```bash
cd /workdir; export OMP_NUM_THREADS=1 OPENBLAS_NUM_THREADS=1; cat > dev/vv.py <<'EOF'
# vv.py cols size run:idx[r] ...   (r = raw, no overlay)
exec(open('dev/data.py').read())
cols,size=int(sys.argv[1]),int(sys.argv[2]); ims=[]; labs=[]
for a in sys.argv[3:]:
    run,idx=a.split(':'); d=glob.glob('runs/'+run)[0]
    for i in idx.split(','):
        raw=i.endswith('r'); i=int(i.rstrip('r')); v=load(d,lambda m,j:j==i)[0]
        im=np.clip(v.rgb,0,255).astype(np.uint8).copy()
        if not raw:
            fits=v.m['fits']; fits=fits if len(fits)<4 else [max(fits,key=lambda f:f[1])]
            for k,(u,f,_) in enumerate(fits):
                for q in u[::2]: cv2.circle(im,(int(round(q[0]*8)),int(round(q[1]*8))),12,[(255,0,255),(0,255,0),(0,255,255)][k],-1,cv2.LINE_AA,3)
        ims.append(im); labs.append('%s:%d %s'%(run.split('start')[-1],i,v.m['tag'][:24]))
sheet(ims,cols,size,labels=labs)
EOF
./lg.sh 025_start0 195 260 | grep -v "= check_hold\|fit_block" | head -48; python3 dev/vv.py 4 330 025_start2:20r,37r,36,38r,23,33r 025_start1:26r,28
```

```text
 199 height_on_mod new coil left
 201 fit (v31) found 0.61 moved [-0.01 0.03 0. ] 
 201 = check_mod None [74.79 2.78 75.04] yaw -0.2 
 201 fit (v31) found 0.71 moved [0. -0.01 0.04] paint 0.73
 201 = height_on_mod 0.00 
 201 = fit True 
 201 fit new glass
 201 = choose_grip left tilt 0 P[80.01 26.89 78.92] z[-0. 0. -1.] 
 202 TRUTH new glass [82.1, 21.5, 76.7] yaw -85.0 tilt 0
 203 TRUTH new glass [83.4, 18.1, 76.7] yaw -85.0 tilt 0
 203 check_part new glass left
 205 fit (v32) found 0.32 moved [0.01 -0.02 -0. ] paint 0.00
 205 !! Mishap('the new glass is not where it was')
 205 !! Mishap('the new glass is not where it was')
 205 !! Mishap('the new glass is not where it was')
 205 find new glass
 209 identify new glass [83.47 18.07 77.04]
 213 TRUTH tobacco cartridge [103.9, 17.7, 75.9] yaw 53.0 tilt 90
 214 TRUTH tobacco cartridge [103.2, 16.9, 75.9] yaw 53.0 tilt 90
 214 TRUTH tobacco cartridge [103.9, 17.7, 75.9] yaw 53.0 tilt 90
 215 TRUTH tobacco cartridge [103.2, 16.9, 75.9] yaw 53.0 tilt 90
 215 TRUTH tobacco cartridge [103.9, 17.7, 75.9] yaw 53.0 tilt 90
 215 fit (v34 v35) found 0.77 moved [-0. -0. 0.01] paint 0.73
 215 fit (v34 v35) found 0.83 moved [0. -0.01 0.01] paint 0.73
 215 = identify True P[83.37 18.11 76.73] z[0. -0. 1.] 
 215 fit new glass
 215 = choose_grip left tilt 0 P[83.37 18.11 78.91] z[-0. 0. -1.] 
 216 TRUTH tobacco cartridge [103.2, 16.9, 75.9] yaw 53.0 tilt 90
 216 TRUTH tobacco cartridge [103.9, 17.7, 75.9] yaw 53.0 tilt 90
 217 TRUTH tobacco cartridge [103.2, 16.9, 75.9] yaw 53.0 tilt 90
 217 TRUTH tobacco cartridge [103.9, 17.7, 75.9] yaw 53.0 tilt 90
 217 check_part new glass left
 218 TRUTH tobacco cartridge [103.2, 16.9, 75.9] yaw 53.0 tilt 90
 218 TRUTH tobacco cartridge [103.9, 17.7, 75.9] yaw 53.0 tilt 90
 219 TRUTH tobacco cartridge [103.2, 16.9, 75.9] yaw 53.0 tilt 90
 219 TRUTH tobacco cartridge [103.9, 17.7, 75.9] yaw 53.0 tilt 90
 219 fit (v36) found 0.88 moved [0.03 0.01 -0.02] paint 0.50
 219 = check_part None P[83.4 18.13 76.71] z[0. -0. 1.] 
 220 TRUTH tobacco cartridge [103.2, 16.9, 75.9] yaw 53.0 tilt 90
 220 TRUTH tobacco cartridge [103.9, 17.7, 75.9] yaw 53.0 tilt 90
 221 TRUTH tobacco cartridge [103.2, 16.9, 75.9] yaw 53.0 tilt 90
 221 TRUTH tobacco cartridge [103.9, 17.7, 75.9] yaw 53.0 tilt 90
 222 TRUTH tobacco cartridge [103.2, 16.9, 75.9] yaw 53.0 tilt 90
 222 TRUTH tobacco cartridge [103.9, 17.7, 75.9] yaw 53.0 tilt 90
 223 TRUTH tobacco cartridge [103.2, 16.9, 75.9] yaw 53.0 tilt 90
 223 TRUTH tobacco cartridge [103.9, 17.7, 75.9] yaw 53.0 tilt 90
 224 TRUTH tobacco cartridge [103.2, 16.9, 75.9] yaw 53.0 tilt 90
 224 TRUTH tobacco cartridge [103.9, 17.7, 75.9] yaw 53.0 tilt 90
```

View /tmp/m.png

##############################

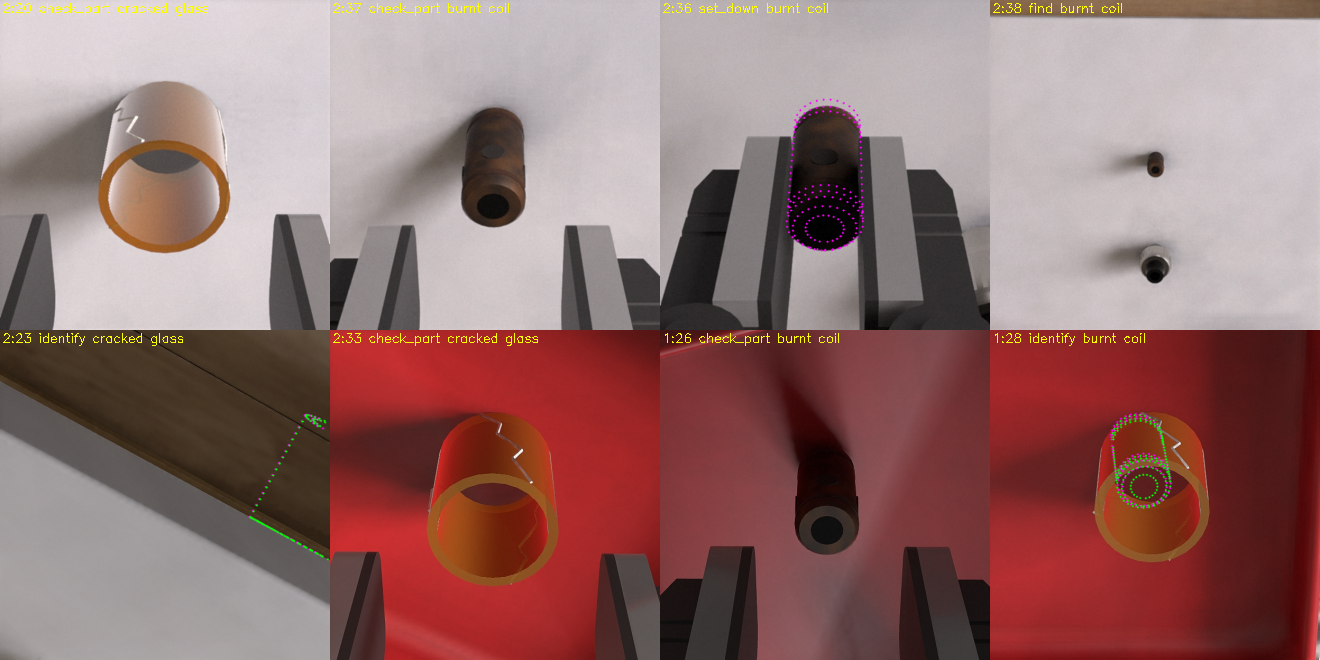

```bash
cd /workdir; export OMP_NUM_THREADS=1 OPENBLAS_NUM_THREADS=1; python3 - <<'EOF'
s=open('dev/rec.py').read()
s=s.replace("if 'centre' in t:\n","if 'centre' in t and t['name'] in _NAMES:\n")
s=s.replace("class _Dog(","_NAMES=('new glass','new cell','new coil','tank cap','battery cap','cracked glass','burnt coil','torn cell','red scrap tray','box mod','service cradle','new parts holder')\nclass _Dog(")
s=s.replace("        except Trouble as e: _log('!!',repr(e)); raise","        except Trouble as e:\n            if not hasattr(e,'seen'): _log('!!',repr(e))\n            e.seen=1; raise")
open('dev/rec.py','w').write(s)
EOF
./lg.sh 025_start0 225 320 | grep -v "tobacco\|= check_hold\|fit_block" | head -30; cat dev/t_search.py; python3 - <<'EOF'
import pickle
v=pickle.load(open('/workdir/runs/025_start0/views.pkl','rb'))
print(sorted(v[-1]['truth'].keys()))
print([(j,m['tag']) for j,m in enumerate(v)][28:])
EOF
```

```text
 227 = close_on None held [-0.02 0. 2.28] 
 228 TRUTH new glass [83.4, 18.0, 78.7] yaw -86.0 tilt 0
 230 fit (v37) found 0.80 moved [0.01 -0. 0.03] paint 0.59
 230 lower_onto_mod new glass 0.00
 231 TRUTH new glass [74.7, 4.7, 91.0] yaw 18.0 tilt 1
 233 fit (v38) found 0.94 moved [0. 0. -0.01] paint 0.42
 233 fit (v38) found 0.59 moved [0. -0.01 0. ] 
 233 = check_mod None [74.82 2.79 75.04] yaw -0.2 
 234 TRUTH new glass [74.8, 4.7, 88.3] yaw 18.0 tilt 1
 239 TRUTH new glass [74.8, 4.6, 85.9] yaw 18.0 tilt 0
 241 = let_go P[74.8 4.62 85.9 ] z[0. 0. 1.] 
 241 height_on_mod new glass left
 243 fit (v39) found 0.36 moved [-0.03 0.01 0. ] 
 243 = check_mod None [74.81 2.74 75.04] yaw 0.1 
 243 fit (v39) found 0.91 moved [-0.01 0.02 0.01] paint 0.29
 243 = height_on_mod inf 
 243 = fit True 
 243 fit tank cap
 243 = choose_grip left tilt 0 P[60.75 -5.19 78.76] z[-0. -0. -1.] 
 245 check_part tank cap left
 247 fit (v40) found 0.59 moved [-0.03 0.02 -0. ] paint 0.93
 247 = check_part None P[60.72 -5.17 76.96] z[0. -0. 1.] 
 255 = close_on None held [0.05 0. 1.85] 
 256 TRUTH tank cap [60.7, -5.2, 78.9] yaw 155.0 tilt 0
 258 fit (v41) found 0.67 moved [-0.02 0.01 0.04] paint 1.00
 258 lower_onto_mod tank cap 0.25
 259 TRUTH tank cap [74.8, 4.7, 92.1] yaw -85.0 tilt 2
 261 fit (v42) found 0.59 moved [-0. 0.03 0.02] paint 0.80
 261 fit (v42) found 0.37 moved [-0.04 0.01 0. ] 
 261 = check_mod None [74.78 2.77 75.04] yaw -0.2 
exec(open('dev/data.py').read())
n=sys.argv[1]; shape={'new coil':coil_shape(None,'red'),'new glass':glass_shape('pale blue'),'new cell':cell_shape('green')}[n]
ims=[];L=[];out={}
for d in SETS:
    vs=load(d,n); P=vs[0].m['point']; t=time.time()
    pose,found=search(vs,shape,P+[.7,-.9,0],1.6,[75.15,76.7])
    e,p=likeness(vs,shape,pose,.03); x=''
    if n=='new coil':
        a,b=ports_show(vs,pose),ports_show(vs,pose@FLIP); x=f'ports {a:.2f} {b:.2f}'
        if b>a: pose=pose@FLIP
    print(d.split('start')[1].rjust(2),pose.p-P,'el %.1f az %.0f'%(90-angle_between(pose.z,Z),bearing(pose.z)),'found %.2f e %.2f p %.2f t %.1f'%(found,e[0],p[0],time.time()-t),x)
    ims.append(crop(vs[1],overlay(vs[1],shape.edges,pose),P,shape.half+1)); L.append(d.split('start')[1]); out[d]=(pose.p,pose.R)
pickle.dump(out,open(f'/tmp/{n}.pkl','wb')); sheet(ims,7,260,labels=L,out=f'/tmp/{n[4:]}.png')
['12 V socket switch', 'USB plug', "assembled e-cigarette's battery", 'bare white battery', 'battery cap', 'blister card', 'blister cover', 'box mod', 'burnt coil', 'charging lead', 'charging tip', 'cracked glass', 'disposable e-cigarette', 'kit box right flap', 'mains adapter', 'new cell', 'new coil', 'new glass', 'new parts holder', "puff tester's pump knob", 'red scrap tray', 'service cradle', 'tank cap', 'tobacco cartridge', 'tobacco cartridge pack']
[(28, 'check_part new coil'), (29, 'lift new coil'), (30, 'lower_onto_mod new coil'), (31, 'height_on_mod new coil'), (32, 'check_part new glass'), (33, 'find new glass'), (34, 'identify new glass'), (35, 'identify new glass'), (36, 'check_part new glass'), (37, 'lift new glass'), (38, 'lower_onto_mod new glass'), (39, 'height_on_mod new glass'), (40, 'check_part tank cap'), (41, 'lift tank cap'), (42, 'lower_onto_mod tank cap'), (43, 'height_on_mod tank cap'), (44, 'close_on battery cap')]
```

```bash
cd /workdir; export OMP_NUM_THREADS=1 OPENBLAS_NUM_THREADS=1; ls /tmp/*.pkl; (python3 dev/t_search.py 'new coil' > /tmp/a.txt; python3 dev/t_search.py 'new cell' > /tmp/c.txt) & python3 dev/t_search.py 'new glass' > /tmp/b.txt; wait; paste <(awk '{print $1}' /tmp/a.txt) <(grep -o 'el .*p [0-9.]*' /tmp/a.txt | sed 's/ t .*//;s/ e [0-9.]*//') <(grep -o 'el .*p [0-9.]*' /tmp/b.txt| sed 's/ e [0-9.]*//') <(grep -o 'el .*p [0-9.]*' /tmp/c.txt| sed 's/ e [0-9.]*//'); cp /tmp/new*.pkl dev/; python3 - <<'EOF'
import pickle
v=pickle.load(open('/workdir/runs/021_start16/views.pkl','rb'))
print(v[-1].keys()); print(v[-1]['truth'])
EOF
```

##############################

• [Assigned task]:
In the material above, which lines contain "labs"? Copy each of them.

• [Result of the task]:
cols,size=int(sys.argv[1]),int(sys.argv[2]); ims=[]; labs=[]
        ims.append(im); labs.append('%s:%d %s'%(run.split('start')[-1],i,v.m['tag'][:24]))
sheet(ims,cols,size,labels=labs)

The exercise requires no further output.